4.5. Spectral Bias Analysis

To examine how the proposed methods influence the frequency bias of the network, we measure the spectral bias using the metric— frequency-band correspondence (FBC) [39], which first calculates the element-wise $\left|ℱ\right(x\left)\right|/\left|ℱ\right(y\left)\right|$ between the output $x$ and target image $y$, categorizes it into five frequency bands radially and then computes the per-band averages. Higher values indicate higher correspondence. We trace the evolutions of FBC for ${\mathbf{A}}_{\mathbf{8}-\mathbf{256}}$ and ${\mathbf{A}}_{\mathbf{2}-\mathbf{256}}$ and the corresponding PSNR curves throughout the training iterations in three tasks.

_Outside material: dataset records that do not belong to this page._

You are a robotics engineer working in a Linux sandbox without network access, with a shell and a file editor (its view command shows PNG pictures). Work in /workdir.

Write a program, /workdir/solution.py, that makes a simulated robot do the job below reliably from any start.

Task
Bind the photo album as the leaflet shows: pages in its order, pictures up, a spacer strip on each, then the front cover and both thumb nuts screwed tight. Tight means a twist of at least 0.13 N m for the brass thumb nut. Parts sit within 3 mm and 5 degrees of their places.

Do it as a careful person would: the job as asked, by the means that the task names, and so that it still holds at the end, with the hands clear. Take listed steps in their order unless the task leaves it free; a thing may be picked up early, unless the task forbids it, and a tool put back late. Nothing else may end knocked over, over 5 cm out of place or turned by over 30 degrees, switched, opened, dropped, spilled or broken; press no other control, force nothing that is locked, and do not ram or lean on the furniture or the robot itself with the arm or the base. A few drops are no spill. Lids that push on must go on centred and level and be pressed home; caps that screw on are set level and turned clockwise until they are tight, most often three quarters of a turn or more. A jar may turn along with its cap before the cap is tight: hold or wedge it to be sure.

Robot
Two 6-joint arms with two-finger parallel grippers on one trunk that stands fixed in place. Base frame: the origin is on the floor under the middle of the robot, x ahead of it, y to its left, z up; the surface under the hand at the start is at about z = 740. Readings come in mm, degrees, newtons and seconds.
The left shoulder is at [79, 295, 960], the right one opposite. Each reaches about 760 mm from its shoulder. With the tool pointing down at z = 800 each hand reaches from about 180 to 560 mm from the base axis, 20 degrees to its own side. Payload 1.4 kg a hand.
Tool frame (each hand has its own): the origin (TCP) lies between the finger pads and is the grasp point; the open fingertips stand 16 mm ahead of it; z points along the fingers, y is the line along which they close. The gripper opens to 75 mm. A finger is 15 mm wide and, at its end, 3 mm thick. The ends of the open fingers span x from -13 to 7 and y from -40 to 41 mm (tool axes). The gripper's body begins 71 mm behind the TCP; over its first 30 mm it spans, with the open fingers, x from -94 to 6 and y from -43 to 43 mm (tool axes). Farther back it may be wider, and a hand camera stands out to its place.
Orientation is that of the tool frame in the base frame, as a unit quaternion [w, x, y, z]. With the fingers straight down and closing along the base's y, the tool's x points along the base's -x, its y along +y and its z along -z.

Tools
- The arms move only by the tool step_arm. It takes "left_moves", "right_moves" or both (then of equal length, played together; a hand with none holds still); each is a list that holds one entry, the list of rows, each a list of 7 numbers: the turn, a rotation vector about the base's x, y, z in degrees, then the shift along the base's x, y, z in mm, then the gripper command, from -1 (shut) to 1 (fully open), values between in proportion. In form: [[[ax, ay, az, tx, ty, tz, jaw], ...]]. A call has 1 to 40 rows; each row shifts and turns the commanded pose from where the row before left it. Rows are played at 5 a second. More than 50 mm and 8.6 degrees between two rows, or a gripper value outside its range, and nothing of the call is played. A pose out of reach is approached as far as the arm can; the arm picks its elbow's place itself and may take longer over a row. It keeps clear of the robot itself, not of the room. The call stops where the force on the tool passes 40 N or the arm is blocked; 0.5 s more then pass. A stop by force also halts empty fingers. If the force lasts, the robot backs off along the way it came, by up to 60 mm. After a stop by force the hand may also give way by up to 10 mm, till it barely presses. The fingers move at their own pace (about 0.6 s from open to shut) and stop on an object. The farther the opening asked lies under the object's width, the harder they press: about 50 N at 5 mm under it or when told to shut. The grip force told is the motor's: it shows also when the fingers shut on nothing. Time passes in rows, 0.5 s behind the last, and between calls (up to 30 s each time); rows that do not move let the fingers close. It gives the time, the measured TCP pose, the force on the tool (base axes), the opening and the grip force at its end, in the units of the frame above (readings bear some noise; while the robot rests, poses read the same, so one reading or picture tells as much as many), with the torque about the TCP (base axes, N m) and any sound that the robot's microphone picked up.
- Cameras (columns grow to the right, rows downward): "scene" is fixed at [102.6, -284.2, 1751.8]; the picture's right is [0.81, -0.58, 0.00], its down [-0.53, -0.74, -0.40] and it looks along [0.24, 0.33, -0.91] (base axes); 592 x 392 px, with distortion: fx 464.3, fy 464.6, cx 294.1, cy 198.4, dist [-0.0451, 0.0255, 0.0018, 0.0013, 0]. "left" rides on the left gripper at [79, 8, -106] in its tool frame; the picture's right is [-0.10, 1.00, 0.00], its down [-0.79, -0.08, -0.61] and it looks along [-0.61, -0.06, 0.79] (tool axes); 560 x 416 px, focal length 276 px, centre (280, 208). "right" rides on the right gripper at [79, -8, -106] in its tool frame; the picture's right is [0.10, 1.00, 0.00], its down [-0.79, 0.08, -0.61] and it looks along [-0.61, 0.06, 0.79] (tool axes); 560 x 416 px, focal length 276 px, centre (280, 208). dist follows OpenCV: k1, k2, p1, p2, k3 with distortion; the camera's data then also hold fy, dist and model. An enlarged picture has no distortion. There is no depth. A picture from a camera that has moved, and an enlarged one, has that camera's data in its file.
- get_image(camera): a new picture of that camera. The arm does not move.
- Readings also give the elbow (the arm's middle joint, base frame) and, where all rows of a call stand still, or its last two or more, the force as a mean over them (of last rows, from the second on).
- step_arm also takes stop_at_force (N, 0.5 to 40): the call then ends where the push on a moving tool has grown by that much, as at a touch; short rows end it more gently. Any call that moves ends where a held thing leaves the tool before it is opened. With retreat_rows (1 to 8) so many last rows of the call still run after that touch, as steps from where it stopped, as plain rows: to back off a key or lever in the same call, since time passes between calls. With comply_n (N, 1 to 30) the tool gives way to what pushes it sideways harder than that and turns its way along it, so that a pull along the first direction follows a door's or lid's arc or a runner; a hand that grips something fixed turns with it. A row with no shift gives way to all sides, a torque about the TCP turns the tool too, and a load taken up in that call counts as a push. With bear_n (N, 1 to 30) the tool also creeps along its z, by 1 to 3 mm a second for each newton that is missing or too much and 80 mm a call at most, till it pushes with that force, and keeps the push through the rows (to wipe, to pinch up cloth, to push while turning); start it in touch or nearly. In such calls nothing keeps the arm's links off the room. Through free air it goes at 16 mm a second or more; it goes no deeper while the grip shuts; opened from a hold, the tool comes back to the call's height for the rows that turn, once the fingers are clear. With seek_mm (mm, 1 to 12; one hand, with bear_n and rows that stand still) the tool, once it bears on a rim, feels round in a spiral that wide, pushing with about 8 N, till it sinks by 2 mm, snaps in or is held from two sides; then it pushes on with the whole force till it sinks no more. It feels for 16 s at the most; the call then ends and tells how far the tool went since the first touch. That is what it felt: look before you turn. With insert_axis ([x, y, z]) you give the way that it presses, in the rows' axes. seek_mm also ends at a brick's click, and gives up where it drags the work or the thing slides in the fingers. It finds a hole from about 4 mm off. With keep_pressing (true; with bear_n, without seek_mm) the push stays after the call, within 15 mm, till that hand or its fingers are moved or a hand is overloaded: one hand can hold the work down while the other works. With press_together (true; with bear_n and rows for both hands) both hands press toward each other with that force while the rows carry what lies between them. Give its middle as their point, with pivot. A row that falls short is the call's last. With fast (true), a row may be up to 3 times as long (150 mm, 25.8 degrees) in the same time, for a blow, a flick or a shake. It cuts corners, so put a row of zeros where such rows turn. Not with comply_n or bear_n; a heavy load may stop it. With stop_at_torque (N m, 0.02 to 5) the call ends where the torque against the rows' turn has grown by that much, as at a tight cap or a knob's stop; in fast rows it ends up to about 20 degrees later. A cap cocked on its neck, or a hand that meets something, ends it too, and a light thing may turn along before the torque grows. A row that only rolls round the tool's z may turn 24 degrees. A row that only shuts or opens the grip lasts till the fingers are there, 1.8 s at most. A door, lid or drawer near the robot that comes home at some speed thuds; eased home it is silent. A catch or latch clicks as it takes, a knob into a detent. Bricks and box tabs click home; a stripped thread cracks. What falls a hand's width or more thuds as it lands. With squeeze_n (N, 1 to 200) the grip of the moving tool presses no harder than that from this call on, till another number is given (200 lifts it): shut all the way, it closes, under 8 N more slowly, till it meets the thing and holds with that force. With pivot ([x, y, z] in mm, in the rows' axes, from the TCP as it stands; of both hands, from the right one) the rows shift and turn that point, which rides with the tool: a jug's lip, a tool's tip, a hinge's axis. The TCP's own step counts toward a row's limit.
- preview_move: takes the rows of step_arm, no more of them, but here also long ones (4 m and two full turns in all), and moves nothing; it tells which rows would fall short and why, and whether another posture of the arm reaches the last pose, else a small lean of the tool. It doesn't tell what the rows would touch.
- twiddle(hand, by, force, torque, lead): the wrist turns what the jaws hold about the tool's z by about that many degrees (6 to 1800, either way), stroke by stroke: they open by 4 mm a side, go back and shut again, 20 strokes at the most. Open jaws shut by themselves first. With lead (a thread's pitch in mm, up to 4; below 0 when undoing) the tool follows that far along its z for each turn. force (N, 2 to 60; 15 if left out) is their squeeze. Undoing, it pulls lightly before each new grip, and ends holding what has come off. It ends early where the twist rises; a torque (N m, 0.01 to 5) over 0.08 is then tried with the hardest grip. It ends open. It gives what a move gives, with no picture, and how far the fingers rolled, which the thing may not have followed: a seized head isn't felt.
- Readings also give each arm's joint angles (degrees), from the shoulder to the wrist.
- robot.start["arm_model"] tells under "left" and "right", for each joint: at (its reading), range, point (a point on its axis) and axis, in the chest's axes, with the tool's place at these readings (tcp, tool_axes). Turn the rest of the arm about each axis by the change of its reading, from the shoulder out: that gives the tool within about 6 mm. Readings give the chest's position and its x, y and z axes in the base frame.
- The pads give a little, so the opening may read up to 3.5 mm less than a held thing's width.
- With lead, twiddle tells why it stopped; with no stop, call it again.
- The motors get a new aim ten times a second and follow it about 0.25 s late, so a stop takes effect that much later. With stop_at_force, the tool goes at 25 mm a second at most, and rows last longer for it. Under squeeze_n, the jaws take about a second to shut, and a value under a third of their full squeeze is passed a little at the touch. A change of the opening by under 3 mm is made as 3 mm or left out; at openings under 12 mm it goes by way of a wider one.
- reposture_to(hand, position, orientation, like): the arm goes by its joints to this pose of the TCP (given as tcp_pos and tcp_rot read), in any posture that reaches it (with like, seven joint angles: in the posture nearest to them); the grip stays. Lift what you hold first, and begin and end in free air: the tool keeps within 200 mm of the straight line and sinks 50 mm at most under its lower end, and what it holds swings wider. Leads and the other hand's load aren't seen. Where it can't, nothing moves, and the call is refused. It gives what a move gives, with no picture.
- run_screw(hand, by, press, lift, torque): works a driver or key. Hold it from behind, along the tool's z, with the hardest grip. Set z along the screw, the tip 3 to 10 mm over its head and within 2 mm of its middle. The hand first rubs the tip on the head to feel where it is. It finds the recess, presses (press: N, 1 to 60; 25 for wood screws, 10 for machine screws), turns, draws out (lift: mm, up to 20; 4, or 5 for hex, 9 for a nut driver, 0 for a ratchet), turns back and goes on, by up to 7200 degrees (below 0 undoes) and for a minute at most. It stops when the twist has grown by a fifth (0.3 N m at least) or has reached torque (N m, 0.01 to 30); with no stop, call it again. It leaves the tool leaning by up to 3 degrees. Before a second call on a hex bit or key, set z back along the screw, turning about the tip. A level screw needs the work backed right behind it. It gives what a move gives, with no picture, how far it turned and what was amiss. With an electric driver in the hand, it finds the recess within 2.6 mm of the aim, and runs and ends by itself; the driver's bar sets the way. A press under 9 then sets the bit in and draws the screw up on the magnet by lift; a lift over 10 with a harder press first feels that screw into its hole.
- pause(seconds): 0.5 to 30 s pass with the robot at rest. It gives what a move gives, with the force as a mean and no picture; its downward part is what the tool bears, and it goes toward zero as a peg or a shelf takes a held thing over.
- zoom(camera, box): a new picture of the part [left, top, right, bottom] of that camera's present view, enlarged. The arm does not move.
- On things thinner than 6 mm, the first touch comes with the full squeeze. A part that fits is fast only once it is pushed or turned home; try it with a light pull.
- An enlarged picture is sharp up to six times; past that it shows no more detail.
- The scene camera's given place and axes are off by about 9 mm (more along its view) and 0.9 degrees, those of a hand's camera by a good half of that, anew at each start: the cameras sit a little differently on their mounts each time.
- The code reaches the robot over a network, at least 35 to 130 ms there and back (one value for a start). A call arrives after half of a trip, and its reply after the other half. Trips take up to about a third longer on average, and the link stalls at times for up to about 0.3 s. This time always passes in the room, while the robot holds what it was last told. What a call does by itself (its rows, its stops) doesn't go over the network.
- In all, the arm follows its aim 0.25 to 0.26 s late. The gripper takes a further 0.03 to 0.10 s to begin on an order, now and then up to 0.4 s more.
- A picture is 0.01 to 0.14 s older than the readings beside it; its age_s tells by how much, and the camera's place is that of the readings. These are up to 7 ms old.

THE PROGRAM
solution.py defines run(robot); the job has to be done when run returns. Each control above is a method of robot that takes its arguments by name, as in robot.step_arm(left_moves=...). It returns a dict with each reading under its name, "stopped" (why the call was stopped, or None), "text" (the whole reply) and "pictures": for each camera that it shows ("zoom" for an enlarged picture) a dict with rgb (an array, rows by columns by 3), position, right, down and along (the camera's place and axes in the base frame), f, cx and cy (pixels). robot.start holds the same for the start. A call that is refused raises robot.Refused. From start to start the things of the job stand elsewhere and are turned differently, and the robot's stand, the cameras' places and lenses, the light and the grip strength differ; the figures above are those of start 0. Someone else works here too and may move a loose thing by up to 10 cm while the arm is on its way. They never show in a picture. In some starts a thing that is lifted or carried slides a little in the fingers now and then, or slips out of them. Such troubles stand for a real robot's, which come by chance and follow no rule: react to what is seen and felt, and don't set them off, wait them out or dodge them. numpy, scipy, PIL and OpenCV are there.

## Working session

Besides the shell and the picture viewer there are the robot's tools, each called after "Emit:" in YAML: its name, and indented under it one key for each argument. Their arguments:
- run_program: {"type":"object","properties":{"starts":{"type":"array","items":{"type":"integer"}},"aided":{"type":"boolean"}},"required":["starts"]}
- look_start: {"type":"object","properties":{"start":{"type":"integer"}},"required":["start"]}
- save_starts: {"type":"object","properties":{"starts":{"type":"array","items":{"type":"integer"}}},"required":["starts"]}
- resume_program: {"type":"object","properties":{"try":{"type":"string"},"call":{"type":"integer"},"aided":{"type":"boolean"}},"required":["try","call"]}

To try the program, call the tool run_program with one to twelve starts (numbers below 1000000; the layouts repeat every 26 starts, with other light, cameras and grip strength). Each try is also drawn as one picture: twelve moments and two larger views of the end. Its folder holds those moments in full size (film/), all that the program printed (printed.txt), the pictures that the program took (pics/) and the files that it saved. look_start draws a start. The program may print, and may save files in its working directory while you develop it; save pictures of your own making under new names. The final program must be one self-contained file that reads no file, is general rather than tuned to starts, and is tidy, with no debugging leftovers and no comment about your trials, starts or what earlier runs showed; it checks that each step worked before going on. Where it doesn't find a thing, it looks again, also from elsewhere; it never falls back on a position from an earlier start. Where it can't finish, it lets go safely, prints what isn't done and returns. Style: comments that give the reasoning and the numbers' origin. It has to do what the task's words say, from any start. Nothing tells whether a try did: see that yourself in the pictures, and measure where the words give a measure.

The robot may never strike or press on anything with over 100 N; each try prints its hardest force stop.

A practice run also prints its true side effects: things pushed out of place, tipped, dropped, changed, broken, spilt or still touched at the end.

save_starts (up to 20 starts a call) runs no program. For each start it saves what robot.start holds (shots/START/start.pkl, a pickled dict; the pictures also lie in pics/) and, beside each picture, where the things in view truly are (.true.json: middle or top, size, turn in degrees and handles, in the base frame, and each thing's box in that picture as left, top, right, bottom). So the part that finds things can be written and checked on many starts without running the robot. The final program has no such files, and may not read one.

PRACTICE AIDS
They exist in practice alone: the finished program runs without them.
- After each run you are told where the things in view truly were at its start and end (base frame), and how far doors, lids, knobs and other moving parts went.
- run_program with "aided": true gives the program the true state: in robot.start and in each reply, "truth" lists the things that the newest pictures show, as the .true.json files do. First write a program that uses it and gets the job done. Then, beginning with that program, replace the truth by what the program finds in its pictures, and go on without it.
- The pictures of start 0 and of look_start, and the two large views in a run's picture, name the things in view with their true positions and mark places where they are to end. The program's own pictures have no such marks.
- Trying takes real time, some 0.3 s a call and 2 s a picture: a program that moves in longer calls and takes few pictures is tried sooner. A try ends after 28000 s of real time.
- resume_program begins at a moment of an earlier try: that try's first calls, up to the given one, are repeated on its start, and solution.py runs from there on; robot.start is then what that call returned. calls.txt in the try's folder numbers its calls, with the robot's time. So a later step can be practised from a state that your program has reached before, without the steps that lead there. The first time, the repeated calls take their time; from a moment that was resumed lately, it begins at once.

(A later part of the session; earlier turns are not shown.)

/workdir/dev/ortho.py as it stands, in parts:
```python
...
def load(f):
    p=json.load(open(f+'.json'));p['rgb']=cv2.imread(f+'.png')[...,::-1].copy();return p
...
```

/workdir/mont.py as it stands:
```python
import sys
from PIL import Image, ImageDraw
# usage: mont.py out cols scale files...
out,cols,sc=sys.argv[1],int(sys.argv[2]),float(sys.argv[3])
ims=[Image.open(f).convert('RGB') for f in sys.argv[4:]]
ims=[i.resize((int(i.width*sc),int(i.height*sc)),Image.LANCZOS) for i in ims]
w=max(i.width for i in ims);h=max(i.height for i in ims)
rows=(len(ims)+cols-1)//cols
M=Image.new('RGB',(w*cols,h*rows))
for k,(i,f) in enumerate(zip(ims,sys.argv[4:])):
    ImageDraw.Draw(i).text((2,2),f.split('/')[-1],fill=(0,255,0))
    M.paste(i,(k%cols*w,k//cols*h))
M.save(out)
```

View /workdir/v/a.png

Fig. 9 shows that the original underperforming architectures tend to fit all frequencies more readily, including high frequencies. This is more evident in ${\mathbf{A}}_{\mathbf{2}-\mathbf{256}}$, corresponding to its worst performance among all compared architectures. Our methods substantially delay the convergence of higher frequencies for all three tasks as designed, which decouples the learning of different frequencies. This leads to prolonged denoising effects and enhanced performance for inpainting tasks, including MRI reconstruction, as qualitatively shown in Fig. 10. We speculate that a stronger bias towards lower frequencies helps the model leverage better the spatial information which improves its inter/extrapolation capability. Given that MRI reconstruction resembles an inpainting task for $k$-space measurements, we expect similar improvements in natural image inpainting shown in Fig. 10 with our regularized network priors for $k$-space interpolation in MRI experiments.

Fig. 9: Measurement of spectral bias.

Underperforming architectures (e.g., $A_{2-256},\left.A_{8-256}\right)$ tend to learn high frequencies hastily, overfit more easily, and extrapolate poorly. Our method effectively mitigates these shortcomings.

5. Conclusion

We introduce efficient, architecture-agnostic methods for frequency control over the network priors, offering a novel solution to simultaneously address the key challenges present in untrained image reconstruction. Our approach requires only minimal modifications to the original DIP scheme while achieving significant gains in accruacy and efficiency as evidenced in MRI reconstruction and natural image restoration tasks, making it a stronger zero-shot reconstructior with the potential for seamless integration with other advancements in self-supervised reconstruction.